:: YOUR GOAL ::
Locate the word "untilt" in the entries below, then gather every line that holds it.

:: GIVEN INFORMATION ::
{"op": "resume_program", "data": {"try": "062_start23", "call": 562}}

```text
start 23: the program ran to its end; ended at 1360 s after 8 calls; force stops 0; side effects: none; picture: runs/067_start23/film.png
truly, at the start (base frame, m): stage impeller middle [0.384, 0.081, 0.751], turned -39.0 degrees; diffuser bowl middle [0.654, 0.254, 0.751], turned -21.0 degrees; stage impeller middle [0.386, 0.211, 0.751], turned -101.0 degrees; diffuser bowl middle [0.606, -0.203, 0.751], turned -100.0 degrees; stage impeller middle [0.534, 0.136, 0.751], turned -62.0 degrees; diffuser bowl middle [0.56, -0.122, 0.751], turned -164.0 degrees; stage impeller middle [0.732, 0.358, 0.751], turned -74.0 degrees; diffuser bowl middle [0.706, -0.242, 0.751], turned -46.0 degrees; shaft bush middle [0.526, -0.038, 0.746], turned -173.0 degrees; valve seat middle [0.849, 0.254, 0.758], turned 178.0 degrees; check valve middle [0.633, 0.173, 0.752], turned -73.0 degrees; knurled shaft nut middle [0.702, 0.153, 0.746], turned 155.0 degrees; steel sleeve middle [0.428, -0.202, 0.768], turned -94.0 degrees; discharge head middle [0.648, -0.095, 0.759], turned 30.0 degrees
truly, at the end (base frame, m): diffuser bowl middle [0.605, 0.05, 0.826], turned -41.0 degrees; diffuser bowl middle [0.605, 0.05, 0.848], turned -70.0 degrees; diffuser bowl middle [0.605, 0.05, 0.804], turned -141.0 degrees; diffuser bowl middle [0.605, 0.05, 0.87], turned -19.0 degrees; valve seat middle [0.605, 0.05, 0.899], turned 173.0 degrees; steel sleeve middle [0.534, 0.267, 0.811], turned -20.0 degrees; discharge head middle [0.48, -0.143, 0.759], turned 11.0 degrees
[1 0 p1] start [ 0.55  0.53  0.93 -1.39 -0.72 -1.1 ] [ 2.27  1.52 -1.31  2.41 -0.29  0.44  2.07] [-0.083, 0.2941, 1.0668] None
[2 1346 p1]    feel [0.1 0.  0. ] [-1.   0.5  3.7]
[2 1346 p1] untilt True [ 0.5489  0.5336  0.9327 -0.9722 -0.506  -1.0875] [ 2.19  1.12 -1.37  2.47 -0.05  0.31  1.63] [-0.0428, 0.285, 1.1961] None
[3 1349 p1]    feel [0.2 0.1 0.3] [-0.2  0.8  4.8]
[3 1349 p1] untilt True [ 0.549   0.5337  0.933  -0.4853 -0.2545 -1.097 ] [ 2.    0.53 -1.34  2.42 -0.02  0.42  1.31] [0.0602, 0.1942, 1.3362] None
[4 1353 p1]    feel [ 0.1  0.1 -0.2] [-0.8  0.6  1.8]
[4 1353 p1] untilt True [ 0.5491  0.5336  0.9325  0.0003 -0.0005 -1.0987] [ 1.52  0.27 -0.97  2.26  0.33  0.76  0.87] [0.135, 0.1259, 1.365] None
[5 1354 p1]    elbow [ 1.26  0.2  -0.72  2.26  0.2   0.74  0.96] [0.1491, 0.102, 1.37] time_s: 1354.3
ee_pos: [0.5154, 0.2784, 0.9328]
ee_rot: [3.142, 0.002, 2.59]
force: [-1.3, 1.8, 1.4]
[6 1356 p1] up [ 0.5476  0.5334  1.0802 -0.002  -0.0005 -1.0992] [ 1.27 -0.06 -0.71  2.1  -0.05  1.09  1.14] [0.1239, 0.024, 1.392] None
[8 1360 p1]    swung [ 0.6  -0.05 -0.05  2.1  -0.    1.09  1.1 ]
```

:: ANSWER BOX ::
[2 1346 p1] untilt True [ 0.5489  0.5336  0.9327 -0.9722 -0.506  -1.0875] [ 2.19  1.12 -1.37  2.47 -0.05  0.31  1.63] [-0.0428, 0.285, 1.1961] None
[3 1349 p1] untilt True [ 0.549   0.5337  0.933  -0.4853 -0.2545 -1.097 ] [ 2.    0.53 -1.34  2.42 -0.02  0.42  1.31] [0.0602, 0.1942, 1.3362] None
[4 1353 p1] untilt True [ 0.5491  0.5336  0.9325  0.0003 -0.0005 -1.0987] [ 1.52  0.27 -0.97  2.26  0.33  0.76  0.87] [0.135, 0.1259, 1.365] None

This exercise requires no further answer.